Over the treatment period, average diarrhea subscale scores on the European Organisation for Research and Treatment of Cancer (EORTC) Quality-of-Life Questionnaire–Core 30 (QLQ-C30) improved by 19.2 points (P = .039) and 21.6 points (P = .051) on a 0-to-100 scale in the 250-mg and 500-mg telotristat ethyl groups vs 8.5 points in the placebo group. No significant differences among groups were observed in the nausea and vomiting subscale or in the global health status subscale. Some evidence of improved overall quality of life in responders vs nonresponders was reported in all groups.

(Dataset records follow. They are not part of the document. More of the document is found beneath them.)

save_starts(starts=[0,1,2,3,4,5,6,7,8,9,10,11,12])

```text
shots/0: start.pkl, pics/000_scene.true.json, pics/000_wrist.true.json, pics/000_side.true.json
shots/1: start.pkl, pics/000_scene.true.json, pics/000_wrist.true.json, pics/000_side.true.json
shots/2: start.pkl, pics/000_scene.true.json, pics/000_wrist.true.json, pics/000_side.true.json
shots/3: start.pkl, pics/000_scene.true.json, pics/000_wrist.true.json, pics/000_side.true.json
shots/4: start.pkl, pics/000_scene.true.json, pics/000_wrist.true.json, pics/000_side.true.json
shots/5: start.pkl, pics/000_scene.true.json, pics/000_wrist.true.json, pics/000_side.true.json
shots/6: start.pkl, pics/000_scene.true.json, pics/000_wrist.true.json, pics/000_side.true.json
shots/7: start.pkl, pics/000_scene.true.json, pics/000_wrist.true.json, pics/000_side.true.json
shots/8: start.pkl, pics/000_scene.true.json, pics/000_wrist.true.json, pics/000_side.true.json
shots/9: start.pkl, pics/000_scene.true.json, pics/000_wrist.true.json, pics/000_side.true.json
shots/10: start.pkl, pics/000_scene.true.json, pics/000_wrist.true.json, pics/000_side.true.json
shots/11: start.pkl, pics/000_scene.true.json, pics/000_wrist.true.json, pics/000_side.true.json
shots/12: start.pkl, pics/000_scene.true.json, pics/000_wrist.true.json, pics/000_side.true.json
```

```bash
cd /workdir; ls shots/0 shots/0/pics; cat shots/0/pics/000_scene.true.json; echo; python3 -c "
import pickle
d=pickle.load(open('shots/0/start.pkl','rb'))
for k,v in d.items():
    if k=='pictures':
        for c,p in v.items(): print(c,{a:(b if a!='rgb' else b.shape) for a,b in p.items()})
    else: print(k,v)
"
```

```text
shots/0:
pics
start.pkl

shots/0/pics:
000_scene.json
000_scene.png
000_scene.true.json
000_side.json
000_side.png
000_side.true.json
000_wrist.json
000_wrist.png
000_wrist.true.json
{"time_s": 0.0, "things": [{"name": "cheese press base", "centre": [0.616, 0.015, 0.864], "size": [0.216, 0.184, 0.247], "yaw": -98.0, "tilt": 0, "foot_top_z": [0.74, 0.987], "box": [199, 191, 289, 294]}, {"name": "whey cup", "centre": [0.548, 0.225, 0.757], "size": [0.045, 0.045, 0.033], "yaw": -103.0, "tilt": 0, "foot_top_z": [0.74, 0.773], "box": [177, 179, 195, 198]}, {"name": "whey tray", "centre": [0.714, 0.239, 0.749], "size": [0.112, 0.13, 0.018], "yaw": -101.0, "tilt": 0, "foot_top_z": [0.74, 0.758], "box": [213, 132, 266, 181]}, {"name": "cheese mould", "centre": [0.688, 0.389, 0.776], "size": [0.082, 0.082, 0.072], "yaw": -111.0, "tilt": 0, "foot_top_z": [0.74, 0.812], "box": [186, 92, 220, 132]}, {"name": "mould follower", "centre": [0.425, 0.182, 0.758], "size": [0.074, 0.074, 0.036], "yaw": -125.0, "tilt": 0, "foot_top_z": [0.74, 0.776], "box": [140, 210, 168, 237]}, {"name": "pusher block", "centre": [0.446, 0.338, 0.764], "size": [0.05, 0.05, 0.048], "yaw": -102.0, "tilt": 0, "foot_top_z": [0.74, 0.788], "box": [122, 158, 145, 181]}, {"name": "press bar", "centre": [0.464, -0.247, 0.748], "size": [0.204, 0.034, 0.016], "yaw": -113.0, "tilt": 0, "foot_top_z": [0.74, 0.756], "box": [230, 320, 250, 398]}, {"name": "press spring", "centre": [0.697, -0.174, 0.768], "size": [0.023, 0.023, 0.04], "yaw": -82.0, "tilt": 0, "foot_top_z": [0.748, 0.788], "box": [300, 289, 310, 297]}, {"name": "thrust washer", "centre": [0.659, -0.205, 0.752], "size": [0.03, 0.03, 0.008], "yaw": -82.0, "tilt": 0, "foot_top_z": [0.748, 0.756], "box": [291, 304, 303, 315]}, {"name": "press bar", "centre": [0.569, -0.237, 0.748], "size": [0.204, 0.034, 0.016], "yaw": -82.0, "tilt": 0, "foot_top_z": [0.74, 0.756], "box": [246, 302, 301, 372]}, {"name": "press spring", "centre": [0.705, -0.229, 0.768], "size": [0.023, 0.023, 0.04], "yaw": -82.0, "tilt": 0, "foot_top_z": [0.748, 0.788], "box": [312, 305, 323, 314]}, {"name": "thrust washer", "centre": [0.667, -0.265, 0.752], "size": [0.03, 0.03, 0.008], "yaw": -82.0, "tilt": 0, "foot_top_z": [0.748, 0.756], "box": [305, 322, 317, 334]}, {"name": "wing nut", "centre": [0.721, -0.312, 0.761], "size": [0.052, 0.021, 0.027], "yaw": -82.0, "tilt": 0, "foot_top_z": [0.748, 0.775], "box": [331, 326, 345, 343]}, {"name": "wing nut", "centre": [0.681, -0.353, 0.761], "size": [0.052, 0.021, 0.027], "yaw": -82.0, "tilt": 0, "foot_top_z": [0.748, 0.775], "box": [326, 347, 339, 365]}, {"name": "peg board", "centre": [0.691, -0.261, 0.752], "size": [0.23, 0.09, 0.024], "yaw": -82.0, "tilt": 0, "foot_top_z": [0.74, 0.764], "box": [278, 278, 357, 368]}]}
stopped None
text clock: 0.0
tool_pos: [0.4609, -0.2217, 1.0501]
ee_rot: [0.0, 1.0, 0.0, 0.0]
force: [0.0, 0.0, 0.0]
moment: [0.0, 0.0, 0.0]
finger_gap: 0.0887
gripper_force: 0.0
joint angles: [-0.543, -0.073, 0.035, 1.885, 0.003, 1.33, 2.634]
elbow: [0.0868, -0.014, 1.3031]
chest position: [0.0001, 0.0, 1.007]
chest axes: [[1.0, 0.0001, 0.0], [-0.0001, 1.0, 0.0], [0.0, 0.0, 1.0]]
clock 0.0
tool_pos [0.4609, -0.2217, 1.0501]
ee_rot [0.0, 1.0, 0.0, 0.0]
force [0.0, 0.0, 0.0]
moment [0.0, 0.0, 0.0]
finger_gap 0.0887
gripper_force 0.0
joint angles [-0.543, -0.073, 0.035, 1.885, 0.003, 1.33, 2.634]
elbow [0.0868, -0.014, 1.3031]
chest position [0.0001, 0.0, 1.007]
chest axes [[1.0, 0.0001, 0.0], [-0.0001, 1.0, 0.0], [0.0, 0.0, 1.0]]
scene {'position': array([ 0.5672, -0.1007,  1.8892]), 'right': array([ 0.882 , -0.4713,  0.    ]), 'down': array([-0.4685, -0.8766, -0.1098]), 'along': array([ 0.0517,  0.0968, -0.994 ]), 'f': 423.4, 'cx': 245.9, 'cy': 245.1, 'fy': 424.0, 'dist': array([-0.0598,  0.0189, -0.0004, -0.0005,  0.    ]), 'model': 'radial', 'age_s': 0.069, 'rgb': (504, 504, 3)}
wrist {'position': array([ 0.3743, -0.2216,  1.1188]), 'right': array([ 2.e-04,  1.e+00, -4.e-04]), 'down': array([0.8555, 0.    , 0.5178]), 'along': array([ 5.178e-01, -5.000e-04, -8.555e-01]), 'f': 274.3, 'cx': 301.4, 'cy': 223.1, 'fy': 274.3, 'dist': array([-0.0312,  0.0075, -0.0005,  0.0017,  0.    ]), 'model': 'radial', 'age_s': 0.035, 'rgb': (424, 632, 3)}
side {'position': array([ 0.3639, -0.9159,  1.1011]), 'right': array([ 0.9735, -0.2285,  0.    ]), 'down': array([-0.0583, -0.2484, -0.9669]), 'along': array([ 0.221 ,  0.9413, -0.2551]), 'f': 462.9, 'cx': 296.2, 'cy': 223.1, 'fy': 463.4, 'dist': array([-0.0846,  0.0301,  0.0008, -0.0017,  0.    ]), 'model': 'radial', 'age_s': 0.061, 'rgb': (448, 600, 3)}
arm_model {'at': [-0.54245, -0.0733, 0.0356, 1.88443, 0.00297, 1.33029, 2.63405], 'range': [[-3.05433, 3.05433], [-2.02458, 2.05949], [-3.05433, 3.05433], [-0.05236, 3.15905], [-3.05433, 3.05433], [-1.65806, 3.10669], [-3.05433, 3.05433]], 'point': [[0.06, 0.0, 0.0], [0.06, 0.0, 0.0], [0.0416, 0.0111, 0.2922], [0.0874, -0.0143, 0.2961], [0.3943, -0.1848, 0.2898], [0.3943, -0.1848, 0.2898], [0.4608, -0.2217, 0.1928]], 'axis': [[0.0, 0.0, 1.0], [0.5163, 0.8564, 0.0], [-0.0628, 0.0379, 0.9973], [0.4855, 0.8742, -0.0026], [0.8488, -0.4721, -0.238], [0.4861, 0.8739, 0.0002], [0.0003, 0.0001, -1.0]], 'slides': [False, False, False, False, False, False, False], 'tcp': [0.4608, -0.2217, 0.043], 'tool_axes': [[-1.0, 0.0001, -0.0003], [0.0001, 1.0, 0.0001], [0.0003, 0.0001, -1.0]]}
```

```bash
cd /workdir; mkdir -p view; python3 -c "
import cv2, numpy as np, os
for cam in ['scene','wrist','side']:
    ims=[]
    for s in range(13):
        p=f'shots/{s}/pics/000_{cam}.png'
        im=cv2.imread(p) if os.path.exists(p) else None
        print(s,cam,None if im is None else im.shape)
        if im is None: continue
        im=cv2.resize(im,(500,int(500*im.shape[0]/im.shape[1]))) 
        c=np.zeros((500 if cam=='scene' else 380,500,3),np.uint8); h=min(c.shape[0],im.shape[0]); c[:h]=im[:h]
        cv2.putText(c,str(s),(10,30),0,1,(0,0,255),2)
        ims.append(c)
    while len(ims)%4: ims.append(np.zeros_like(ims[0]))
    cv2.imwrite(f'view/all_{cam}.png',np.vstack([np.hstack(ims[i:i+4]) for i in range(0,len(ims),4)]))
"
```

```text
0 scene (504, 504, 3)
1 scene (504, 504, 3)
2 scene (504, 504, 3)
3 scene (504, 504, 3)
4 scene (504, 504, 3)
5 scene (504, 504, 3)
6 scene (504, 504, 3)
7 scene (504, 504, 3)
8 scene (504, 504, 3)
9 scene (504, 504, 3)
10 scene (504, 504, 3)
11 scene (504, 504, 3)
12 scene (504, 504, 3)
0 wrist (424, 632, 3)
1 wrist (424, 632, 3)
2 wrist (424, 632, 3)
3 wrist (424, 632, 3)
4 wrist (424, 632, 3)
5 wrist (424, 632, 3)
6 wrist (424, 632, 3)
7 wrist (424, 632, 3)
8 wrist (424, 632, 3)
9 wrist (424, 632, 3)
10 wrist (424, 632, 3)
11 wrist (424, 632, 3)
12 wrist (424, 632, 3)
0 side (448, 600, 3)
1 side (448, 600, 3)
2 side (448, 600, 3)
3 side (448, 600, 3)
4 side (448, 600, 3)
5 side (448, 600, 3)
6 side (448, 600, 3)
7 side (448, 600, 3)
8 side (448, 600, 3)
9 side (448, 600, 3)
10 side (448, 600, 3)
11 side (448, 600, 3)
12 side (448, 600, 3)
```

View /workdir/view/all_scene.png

In an open-label extension, 115 patients received telotristat ethyl at 500 mg. Mean treatment exposure was 26.7 weeks. Reduction in the frequency of bowel movements was consistent with that in the double-blind treatment period, and no new safety signals were observed.

The investigators concluded: “Among patients with carcinoid syndrome not adequately controlled by stable-dose somatostatin analogs, treatment with telotristat ethyl was generally safe and well tolerated and resulted in significant reductions in [bowel movement] frequency and [urinary] 5-HIAA.” ■

Disclosure: The study was funded by Lexicon Pharmaceuticals Inc. For full disclosures of the study authors, visit jco.ascopubs.org.

Reference

1. Kulke MH, Hörsch D, Caplin ME, et al: Telotristat ethyl, a tryptophan hydroxylase inhibitor for the treatment of carcinoid syndrome. J Clin Oncol 35:14-23, 2017.